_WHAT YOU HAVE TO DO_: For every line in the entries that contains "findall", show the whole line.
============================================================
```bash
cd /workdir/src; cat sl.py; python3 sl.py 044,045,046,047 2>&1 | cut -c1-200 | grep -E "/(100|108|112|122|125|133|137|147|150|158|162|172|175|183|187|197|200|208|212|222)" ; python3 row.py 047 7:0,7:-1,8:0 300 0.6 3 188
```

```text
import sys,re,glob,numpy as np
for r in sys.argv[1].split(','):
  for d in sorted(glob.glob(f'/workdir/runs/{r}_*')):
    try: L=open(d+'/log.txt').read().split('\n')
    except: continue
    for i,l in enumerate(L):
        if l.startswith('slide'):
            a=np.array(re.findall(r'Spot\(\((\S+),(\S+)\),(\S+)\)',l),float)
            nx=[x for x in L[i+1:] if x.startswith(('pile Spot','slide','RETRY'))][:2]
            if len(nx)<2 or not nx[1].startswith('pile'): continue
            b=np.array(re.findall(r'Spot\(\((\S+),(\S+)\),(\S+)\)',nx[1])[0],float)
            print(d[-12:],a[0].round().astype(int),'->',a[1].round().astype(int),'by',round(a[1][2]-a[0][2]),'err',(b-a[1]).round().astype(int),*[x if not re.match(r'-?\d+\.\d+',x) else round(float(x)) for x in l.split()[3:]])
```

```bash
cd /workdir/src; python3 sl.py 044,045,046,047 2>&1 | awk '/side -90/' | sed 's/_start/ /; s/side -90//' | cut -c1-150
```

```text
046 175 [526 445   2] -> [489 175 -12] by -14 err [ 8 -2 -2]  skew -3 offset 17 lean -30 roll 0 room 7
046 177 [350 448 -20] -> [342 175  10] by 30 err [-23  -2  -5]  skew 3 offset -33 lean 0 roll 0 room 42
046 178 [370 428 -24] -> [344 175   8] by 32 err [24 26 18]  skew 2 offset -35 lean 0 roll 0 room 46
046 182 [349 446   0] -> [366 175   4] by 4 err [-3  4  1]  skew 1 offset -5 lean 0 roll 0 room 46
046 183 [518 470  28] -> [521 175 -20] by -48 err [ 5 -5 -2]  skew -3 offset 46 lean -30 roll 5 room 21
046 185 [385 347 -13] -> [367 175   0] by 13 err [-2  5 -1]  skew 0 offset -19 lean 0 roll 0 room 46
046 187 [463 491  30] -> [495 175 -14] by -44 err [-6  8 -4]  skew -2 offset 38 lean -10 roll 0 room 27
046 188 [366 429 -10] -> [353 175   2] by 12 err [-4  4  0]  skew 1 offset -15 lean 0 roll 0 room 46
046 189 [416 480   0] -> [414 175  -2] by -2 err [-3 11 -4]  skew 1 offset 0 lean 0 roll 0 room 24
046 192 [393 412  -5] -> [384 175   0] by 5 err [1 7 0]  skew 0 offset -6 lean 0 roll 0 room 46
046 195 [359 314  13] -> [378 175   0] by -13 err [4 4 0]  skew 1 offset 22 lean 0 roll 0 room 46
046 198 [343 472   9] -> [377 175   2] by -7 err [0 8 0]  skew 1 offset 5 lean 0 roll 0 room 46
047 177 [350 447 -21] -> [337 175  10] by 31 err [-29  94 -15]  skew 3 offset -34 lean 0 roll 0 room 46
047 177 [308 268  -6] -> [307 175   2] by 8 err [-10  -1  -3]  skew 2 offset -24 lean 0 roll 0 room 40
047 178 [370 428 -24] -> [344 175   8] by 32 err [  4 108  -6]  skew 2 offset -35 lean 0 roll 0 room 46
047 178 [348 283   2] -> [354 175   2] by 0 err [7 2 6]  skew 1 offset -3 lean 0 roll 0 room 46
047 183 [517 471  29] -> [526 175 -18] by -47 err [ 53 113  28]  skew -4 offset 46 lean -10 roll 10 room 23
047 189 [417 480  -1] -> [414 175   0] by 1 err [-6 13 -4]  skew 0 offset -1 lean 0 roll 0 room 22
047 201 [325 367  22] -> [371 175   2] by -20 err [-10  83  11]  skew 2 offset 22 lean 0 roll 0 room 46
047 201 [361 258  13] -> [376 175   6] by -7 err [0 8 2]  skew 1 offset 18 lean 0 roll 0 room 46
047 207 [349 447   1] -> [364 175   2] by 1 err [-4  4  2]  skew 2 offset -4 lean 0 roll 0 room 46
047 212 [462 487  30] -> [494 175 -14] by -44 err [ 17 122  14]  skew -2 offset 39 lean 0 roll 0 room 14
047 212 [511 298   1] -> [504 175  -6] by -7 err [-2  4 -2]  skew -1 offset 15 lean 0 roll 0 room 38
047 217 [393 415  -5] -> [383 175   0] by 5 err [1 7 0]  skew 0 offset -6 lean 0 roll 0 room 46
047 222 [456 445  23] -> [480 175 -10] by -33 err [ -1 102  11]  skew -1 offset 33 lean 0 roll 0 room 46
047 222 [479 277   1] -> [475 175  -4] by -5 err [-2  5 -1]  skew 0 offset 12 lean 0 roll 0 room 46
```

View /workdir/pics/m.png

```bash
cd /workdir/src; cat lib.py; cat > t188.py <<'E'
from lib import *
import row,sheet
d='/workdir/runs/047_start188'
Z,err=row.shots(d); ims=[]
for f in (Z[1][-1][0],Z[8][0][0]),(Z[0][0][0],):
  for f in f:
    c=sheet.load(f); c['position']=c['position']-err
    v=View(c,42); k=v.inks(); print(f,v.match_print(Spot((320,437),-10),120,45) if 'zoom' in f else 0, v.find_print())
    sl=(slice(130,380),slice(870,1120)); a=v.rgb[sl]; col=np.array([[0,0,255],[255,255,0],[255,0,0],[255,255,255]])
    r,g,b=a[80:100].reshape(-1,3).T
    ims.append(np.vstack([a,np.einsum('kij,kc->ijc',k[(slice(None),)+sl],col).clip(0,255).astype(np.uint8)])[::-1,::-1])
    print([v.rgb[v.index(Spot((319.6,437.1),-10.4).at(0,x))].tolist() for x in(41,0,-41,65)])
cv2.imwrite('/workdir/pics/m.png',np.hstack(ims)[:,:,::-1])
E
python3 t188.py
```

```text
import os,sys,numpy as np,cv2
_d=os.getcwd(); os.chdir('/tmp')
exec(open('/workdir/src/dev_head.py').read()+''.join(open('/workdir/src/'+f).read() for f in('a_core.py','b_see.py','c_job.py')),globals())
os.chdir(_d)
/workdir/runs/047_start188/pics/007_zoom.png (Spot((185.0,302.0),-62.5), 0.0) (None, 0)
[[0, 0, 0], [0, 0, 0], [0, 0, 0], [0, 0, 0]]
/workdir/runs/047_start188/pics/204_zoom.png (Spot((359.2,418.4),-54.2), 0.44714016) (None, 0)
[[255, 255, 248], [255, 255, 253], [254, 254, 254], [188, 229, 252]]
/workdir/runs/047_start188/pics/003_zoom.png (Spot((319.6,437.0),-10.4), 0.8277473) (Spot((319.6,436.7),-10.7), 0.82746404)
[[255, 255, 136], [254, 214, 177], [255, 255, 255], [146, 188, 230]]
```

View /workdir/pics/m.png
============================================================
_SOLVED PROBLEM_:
            a=np.array(re.findall(r'Spot\(\((\S+),(\S+)\),(\S+)\)',l),float)
            b=np.array(re.findall(r'Spot\(\((\S+),(\S+)\),(\S+)\)',nx[1])[0],float)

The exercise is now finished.